SXSW期間中の3月15日、人工知能(AI)の領域においてエポックメイキングな出来事が起きた。Googleが2014年に4億ドルで買収したロンドン発のAI開発のスタートアップ企業、DeepMind社の開発したAI囲碁ソフト「AlphaGo」が、世界最高峰の囲碁棋士イ・セドル九段に5番勝負で4勝したのである。

1997年にはIBMが開発したディープブルーがチェスの世界チャンピオンに勝利し、大きな話題となったが、囲碁はチェスよりも複雑難解なゲームであり、AIが人間に勝利するのはずっと先のことと考えられてきた。今回のニュースは、いよいよシンギュラリティを予感させる出来事として大きな反響を呼んでいる。

ディープラーニング

AIは、現代では無限のパターン認識と経験学習によって、人の顔や音声を認識する、人の趣味傾向を理解する、自動車の自動運転を可能にする、AmazonやNetflix上で商品のリコメンドを行うなどして、活用されている。しかし今回のAlphaGoを開発したDeepMind社が目指すAIは、脳科学の知見を機械学習に取り入れたディープラーニングと呼ばれる技術によって、コンピューターに複雑な判断と計算、学習機能を持たせる。CEO デミス・ハサビスの言葉を借りれば、「機械に知性をもたせる」ことが可能となる。

シンギュラリティ(技術的特異点)

シンギュラリティとは、技術の進化により、人類が、到底想像することができない・後戻りできない未来を迎えることになる時点のこと。米発明家・未来学者のレイ・カーツワイルが2005年に発表した著書で、2045年には人工知能が生命を超越する瞬間が来ると発表し、大きな話題となった。

このシンギュラリティという言葉から多くの人は、『A.I.』や『トランセンデンス』のようなSF映画で描かれるロボットに支配される人間の姿、あるいはあらゆる職業がロボットに取って代わられる未来を想像する。または、昨年2015年のSXSWにおいてベストスピーカーに選ばれたマーティン・ロスブラット氏のように、亡くなった妻の思考パターンをアルゴリズム化し、AIで再現する研究が進むことで、人間が肉体的な死から開放されてAIとして生き続ける未来を期待・畏怖する。
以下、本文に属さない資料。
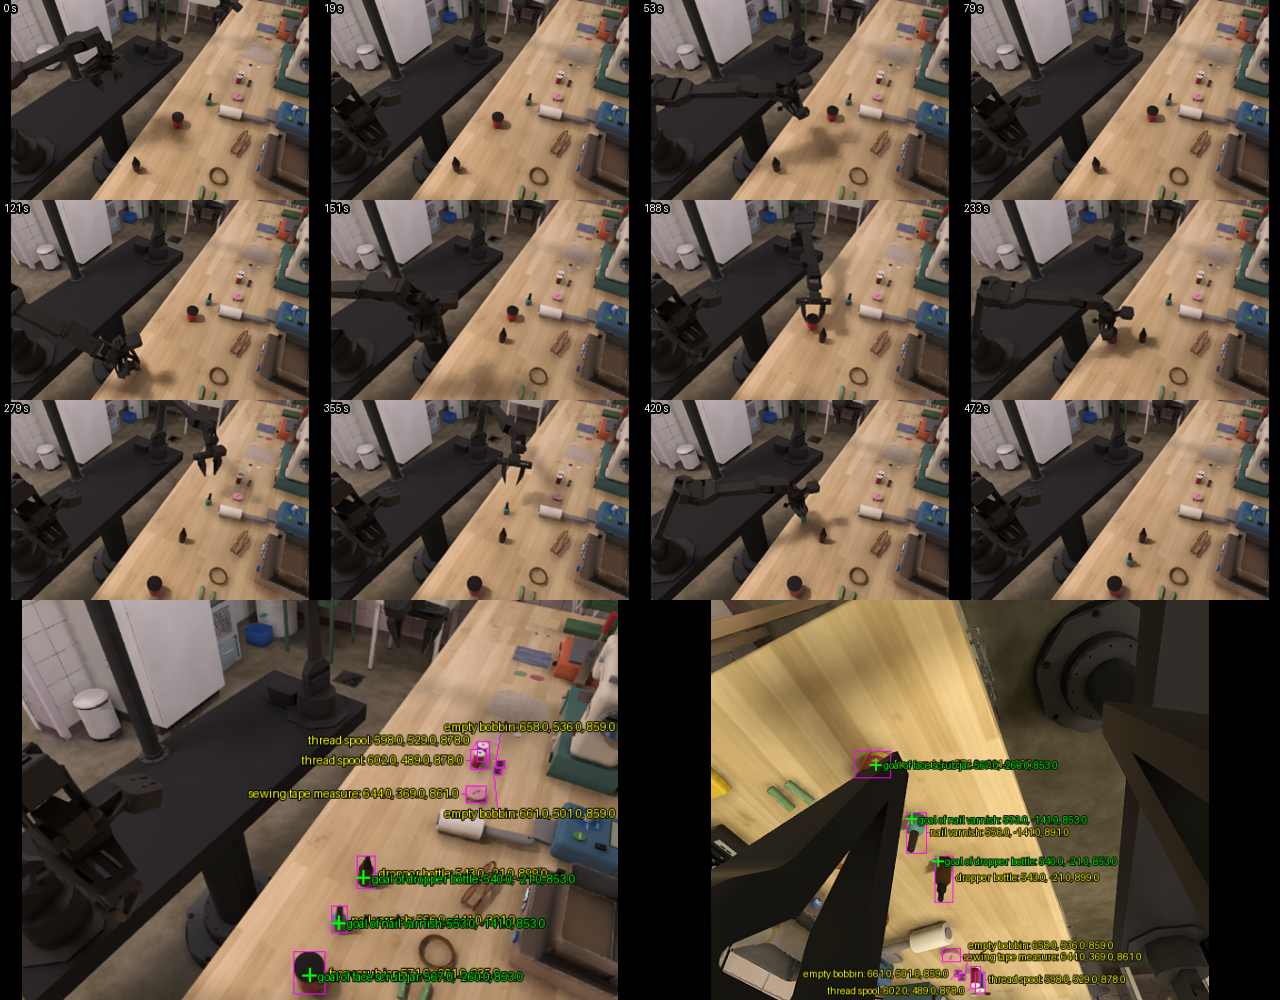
2015年のSXSWでは、シンギュラリティが一つキーワードとなり、AIが人間を超越するかという議論、生命を機械に代替させることの倫理観が焦点となった。一方で、2016年はAIと人間の役割の違い、棲み分けに言及するメッセージが多く見られた。

ヒューマニティとの対比

3月14日、映画『スター・ウォーズ/フォースの覚醒』の監督・脚本・製作を務めたJ・J・エイブラムスによるセッションが行われた。「テクノロジーの進化によって映画製作の現場で何が変わったか」という質問に対し、J・Jは次のように答えている。「CGやサウンドエフェクトを多用した映像製作がスタジオ内でできるようになり、設備や予算が膨大に必要だった時代から比べれば、コストも抑えられるようになってきた。しかし映画監督としては、常にテクノロジーを使いつつも、それを観る側に悟らせない配慮をしてきた。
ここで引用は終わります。